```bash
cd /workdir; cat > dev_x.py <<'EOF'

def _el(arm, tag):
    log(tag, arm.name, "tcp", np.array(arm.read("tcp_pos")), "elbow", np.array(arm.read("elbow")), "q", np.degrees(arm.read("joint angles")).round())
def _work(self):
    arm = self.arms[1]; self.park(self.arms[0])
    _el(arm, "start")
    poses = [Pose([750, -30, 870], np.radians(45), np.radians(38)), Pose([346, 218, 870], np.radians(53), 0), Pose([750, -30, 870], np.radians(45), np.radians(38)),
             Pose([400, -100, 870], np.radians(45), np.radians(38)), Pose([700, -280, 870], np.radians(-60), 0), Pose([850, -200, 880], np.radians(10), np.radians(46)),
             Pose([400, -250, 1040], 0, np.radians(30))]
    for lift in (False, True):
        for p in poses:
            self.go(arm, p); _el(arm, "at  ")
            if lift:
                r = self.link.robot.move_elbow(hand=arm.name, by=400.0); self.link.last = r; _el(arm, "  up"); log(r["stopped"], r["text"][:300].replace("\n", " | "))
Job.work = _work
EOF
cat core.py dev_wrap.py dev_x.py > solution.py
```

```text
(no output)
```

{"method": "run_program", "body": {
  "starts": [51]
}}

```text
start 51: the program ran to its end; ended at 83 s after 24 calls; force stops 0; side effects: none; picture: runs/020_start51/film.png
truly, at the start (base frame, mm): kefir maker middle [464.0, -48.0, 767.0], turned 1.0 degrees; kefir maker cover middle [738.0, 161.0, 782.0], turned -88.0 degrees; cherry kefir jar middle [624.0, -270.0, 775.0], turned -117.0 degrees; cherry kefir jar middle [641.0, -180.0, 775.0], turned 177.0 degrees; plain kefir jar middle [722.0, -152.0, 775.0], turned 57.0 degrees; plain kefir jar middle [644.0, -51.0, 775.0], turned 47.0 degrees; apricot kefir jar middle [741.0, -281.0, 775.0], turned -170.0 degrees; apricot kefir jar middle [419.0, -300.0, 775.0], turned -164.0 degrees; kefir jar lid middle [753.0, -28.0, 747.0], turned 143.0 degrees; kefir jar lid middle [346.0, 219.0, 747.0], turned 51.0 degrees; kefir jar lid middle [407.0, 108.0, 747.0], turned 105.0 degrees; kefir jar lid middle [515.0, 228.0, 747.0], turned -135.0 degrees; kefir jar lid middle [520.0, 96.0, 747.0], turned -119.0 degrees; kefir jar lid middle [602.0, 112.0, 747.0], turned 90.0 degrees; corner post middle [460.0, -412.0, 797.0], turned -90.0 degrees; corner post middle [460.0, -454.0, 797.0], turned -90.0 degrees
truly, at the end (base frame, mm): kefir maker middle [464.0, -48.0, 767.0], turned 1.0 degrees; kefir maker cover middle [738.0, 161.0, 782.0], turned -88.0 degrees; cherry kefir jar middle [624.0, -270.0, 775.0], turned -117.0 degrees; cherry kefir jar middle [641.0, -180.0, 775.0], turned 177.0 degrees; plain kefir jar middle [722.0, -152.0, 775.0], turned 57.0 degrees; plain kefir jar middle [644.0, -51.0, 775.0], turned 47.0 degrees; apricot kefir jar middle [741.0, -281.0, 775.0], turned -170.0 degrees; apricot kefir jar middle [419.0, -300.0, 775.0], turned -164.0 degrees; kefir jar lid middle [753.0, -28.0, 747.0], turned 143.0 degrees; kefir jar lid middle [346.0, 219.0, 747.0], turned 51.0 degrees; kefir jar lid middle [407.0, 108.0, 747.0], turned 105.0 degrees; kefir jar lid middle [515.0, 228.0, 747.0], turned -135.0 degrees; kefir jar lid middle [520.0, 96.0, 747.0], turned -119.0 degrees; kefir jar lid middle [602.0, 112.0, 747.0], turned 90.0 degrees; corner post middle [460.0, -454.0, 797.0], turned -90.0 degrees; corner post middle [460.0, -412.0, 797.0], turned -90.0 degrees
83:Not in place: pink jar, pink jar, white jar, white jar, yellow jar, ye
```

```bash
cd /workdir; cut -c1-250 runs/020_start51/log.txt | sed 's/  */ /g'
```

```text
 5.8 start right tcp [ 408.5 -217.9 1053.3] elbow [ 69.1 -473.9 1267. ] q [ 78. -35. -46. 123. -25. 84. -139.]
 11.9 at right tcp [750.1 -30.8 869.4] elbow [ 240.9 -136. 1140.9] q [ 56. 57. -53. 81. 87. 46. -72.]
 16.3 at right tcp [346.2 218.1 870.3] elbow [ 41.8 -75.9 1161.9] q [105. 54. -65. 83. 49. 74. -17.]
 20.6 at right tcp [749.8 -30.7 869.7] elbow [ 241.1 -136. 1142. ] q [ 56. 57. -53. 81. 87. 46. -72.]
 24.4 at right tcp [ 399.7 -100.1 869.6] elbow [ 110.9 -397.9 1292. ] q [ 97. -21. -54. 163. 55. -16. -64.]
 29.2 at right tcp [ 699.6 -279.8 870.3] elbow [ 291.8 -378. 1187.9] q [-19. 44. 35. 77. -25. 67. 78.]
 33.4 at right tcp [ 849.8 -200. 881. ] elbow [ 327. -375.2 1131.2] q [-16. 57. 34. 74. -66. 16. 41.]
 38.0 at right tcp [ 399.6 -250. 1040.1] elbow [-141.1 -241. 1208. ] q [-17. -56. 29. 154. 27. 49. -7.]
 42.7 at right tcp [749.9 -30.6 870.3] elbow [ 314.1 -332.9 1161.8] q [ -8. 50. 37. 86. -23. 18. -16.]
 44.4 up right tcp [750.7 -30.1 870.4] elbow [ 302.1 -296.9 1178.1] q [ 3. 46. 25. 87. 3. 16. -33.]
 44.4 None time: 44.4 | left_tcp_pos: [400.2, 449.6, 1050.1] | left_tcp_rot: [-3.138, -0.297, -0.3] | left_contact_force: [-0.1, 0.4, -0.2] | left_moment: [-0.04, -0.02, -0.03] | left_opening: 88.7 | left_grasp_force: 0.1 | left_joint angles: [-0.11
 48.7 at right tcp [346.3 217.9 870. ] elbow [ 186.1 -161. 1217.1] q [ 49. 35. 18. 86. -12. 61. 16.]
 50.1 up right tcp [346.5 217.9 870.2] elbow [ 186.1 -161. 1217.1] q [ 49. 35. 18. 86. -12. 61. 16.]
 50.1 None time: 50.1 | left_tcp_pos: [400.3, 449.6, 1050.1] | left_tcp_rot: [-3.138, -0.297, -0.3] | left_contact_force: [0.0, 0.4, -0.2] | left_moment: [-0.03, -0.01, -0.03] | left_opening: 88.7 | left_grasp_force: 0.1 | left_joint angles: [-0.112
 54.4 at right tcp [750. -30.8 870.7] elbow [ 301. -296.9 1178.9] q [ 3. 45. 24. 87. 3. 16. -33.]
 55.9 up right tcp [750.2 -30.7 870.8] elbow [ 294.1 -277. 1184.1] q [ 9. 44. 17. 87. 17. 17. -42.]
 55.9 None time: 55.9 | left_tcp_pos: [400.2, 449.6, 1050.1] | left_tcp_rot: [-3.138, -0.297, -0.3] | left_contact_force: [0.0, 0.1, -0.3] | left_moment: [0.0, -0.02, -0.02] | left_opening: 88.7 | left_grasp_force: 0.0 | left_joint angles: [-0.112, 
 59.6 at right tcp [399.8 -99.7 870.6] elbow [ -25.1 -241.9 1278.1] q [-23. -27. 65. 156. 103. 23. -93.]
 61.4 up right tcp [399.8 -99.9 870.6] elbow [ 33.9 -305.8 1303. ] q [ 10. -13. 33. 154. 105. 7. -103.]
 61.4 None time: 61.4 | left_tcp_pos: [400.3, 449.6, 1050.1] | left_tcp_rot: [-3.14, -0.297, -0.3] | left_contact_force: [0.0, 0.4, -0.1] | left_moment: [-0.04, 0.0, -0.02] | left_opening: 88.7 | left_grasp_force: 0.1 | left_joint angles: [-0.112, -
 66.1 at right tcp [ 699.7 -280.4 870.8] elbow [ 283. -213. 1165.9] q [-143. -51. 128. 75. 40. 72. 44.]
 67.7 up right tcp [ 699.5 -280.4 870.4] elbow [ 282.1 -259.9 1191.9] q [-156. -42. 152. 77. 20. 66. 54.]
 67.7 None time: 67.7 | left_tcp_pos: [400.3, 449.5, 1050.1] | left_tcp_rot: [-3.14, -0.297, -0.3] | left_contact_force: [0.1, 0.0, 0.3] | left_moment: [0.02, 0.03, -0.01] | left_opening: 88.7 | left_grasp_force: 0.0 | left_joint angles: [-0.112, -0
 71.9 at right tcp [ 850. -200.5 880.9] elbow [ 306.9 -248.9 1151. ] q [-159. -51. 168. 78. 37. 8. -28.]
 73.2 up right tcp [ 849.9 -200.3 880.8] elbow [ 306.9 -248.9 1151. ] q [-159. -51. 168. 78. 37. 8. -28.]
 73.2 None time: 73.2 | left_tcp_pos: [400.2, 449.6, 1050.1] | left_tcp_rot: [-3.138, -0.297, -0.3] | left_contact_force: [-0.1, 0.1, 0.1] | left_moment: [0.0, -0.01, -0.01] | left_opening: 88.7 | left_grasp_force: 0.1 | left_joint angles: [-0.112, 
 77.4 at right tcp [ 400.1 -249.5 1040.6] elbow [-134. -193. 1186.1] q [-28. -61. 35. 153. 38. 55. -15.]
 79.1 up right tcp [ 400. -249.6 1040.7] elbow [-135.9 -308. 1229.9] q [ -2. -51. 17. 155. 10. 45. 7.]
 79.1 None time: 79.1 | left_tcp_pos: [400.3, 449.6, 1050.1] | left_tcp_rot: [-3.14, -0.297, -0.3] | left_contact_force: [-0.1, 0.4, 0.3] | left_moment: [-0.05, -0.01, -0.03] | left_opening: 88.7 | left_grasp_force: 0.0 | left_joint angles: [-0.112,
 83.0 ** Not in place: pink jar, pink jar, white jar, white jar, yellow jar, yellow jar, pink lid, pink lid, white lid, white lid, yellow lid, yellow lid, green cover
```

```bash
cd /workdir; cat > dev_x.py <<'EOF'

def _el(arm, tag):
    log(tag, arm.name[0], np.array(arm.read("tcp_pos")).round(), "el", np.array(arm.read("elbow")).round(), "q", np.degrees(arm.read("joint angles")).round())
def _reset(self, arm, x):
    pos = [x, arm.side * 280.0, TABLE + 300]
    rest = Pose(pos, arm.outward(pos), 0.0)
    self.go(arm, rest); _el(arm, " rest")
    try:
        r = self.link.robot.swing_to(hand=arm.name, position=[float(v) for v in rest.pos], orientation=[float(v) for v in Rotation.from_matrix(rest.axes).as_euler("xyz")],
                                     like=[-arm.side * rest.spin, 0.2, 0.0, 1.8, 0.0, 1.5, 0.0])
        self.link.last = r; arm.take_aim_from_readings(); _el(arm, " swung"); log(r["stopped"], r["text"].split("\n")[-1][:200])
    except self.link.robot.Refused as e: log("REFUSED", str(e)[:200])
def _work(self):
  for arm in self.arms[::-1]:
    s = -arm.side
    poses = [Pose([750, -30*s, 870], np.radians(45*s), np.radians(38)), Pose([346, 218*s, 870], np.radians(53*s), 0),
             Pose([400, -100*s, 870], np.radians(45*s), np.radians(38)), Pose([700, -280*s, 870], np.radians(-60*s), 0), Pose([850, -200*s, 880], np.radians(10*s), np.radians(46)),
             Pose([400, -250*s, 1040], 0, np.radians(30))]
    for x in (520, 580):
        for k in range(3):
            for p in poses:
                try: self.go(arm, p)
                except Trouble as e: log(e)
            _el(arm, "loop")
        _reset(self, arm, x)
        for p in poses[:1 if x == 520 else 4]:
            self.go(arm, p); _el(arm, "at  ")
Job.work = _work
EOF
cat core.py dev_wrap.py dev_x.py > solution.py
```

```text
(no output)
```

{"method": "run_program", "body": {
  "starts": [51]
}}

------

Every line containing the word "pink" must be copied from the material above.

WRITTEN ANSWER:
83:Not in place: pink jar, pink jar, white jar, white jar, yellow jar, ye
 83.0 ** Not in place: pink jar, pink jar, white jar, white jar, yellow jar, yellow jar, pink lid, pink lid, white lid, white lid, yellow lid, yellow lid, green cover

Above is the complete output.